⑤ わたしは全く知らなかったのですが、アメリカでは1986年には固有安全性を持った原子炉・統合型高速炉(IFR)が開発されており、映画ではその過酷事故実験で全電源喪失状態を自動的にクリアする感動的なシーンを紹介しています。目を瞠る映像です。この開発がそのまま続けられればよかったのですが、時の米民主党政権が反原発主義により開発を中止しました。

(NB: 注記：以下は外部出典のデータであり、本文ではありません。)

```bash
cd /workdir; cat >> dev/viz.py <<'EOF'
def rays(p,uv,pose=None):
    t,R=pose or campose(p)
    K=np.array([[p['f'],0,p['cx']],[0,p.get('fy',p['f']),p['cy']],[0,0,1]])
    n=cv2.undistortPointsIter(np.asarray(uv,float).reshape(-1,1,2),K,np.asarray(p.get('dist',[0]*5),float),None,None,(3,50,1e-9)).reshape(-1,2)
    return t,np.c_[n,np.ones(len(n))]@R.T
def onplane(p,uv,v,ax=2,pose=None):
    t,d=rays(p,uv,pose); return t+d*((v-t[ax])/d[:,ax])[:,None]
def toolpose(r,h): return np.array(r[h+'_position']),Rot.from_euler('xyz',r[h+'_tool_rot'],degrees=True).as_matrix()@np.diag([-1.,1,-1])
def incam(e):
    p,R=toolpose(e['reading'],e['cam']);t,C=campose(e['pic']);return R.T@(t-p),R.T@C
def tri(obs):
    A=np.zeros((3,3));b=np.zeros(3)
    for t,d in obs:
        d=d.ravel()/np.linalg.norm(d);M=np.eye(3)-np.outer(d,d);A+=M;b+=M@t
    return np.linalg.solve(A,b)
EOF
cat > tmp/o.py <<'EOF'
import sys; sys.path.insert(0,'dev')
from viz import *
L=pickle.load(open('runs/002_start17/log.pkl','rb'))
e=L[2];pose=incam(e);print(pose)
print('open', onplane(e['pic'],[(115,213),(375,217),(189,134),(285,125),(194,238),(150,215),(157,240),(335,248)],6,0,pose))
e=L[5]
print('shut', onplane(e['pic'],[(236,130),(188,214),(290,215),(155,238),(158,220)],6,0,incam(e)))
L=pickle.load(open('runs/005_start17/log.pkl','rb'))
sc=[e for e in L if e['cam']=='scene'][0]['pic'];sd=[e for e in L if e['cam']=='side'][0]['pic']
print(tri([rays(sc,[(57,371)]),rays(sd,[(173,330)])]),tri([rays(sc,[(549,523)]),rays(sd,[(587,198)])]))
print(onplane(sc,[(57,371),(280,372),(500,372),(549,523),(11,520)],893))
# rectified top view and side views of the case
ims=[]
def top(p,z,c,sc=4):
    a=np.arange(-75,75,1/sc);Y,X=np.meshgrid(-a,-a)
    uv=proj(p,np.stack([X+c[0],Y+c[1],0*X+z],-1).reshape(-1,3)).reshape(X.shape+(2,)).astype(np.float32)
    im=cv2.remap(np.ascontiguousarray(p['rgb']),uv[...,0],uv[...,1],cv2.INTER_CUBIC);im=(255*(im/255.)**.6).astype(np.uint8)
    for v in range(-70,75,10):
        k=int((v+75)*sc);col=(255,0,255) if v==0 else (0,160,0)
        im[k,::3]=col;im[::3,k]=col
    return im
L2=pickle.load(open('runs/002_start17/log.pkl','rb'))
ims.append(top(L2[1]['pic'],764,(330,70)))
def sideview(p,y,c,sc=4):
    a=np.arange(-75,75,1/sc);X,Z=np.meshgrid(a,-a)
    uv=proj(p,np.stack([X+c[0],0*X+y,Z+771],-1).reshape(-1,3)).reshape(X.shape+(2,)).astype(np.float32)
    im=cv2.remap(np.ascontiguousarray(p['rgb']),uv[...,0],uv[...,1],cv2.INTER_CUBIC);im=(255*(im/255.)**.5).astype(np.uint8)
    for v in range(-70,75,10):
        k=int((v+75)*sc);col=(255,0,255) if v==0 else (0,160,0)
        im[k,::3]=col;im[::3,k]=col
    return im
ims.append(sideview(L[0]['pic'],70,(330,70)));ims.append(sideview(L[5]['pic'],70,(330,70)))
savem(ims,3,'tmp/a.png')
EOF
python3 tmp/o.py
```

今、世界では、上述の統合型高速炉(IFR)、小型モジュラー炉(SMR)、ナトリウム冷却高速炉(SFR)など、優れた安全性を備えた次世代原子炉の開発が着々と進められていること、そしてこれにわが国の技術者が参加していることをきちっと認識しておく必要があります。
原子力技術は基盤技術です。基盤技術は国民の貴重な財産であり、国家として、国民として、継承、発展させていかねばなりません。基盤技術は可能性を無限に秘めており、中止したり廃止すべきものではないのです。多くの企業人は経験的にそのことを知っています。
そのためにも、今、原子力に携わる学生や学者、研究者や技術者を離散させたり、未来の展望を無くさせてはなりません。また、彼らが不当な偏見や差別を受けるようにならないよう細心の配慮をすべきでしょう。特にマスコミにはそう願いたいもの。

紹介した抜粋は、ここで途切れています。